Sunday 30 April 2023

sem título

nós viemos
e já ninguém sabe de onde
tu que sabes
tudo da minha vida
nem sabes se vim de caetobriga
ou de gwadybelas
e o pior
deixo-te uma pista

podes beber um café fora o fim do mundo
(já ninguém joga no ajax)
e há sempre
entre maio e setembro
caracóis.

diz quando chegares à esplanada
não queremos marmelada branca, obrigado. 
 
Miguel Tiago

Thursday 27 April 2023

sem título

não saberemos do sabor das nêsperas
enquanto não formos de novo crianças
e descalços treparmos a rugueza dos troncos
no fim da tarde
no início do verão.
 
Miguel Tiago

Monday 24 April 2023

sem título

eu
nem uma légua submarina
mas vinte mil monstros.
 
Miguel Tiago

Friday 21 April 2023

sem título

 o mestre
não pode continuar
mestre.
 
Miguel Tiago

Tuesday 18 April 2023

NUNCA FUI RICO...


Nunca fui rico, nem tive
pena de nunca ser rico.
O que tenho o adquiri
pela tarefa cumprida.
Isto o aceitei por destino.
Este é o meu código estrito.

Armindo Rodrigues

Saturday 15 April 2023

kuzushi

a demolição do equilíbrio
uma implosão
de vários eus.
 
Miguel Tiago

Wednesday 12 April 2023

vinte vinte


os dias estão a chegar em vagões cheios de gente esquálida

por vezes, na estação, duvido da data


Miguel Tiago

 

 

Sunday 9 April 2023

sem título

lavra docemente uma cova no meu peito
deita-te dentro em aconchego e lá
morre tranquilamente por favor. 

Miguel Tiago

Thursday 6 April 2023

versos do tempo das lâmpadas incandescentes


é de casa da Rita, pode chamá-la, por favor?

fazia calor e ainda era por causa do buraco do ozono, esfolávamo-nos nos joelhos até ver a nossa própria carne e não conheço ninguém que tenha morrido de sepsis na adolescência. 
vencíamos por amor a enquistante vergonha de ter de ligar para um centro de pagers e dizer amo-te muito.

a conta da luz era mais baixa apesar de não haver LED nem electrodomésticos classe A porque a luz nascia das entranhas dos nossos rios e agora os rios não são nossos.

e na escola não precisávamos ainda dizer se éramos ricos ou pobres, não havia ensino vocacional que é como quem diz à medida do capital, nem havia ensino para prosseguir estudos que é como quem diz filho de quem pode.

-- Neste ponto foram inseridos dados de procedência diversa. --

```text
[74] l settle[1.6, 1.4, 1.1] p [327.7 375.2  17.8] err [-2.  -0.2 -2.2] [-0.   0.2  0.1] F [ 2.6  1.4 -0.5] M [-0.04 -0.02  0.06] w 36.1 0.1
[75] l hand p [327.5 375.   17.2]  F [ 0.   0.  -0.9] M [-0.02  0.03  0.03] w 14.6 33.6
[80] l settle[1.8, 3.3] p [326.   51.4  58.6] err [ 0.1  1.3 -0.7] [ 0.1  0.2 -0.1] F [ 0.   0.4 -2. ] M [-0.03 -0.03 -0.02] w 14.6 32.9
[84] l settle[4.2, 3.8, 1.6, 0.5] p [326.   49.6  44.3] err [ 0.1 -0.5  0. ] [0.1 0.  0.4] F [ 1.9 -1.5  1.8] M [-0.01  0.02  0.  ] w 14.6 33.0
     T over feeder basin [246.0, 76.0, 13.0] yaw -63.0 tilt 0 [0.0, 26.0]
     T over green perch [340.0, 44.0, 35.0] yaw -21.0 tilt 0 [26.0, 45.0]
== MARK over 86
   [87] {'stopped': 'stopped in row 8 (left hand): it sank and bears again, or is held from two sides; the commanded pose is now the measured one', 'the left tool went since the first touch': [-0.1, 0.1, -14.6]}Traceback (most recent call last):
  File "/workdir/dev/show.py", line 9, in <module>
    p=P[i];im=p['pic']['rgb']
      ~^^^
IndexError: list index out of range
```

era tudo mais à filme mas na vida real.

no tempo das lâmpadas incandescentes as moscas ainda morriam electrocutadas nos restaurantes e todos podiam entrar sem máscaras até num hospital.

nós tínhamos bolas e jogávamos com elas na rua enquanto vivíamos, ainda, nas  cidades que éramos, mas dentro delas. 
as nossas avós não recebiam cartas de despejo com o selo branco da troika, e nós recebíamos, no natal, uma prenda da empresa em vez de um assalto ao décimo terceiro mês. 
e no verão, ah, no verão, os filhos dos trabalhadores também iam conhecer o país em vez de fazer um estágio não pago para ter... currículo... não era preciso ter experiência antes do primeiro trabalho porque talvez nesse tempo as contradições não fossem ainda tão gritantes. talvez porque se gritasse ainda bem alto de cravo florido no punho cerrado. 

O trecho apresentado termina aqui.